Last year, I tried to follow a plan for detoxing in a book called The Fast-Track One Day Detox Diet by Ann Louise Gittleman. I was not looking for the weight loss aspect; but I believe in using certain foods to cleanse our overtaxed systems, no matter how well we think we eat. The book has many good ideas, but the title is misleading. The whole plan really takes at least ten days, and the day you do the fast, you are supposed to drink a half gallon of spiced cranberry water, filtered water, and nothing else. It proved too hard for me. I had no trouble giving up gluten and sugar, but on day 6, I just went crazy for coffee.

Still, I learned a lot about cleansing foods from this book. Some of the best are the cruciferous veggies, like broccoli and cauliflower, which my family eats fairly constantly anyway; Green leafy veggies like parsely, kale, watercress, cilantro, chard, etc., are, according to the author, powerful blood purifiers, so it’s good to have the reminder to eat these more often; Citrus foods are cleansing and stimulating to the liver (the most overtaxed and underappreciated digestive organ); onions, garlic, and daikon radish are sulfur-rich, which help the liver eliminate toxins from the body. I learned that daikon radish aids in the metabolism of fats and helps digestion. Since I read this book, daikon radishes are a staple in our salads. Other good detox foods, according to Gittleman, are artichokes, asparagus, beets, and celery.

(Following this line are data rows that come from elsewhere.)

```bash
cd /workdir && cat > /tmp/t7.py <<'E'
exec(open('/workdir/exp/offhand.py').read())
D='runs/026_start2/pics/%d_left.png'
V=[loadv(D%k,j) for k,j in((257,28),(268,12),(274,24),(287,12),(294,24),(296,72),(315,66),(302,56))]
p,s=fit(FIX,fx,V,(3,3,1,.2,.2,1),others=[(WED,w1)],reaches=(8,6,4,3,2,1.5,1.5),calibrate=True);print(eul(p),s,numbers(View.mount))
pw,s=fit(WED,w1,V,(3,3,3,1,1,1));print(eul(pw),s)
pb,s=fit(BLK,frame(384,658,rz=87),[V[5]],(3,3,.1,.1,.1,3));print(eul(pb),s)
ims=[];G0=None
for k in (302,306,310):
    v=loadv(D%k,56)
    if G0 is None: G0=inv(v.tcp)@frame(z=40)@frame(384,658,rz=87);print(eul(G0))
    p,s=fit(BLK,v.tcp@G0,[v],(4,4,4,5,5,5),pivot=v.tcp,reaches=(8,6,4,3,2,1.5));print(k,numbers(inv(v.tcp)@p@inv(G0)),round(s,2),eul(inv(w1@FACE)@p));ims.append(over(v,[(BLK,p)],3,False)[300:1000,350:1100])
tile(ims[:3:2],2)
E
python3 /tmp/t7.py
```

I often make this salad when I want a refreshing companion to a warm, hearty dish, especially at this time of year, when greens are young and crisp. Since I had the golden beets on hand I just diced them and tossed them in. It’s a terrific, crunchy salad, and takes 5 minutes or so to make:

Cleansing Green Spring Salad

4 to 6 servings

Use only organic veggies for maximum effect. You can vary it as you like by using some of the other cleansing food mentioned above.

  • 4 to 6 ounces tender greens (baby greens, arugula, baby spinach, watercress, or a mixture)
  • 1 cup green sprouts (I like sweet pea shoots)
  • 1 Granny Smith (green) apple
  • 1/2 medium daikon radish, peeled and sliced
  • 2 large stalks celery or bok choy, sliced
  • 1/2 medium cucumber, unpeeled, cut in half lengthwise and sliced
  • Flaxseed or olive oil and lemon juice to taste, or your favorite dressing
  • 1/4 cup toasted pumpkin seeds, optional
  • 2 to 3 medium cooked and peeled beets, preferably golden, optional

Combine in a salad bowl, toss, and serve.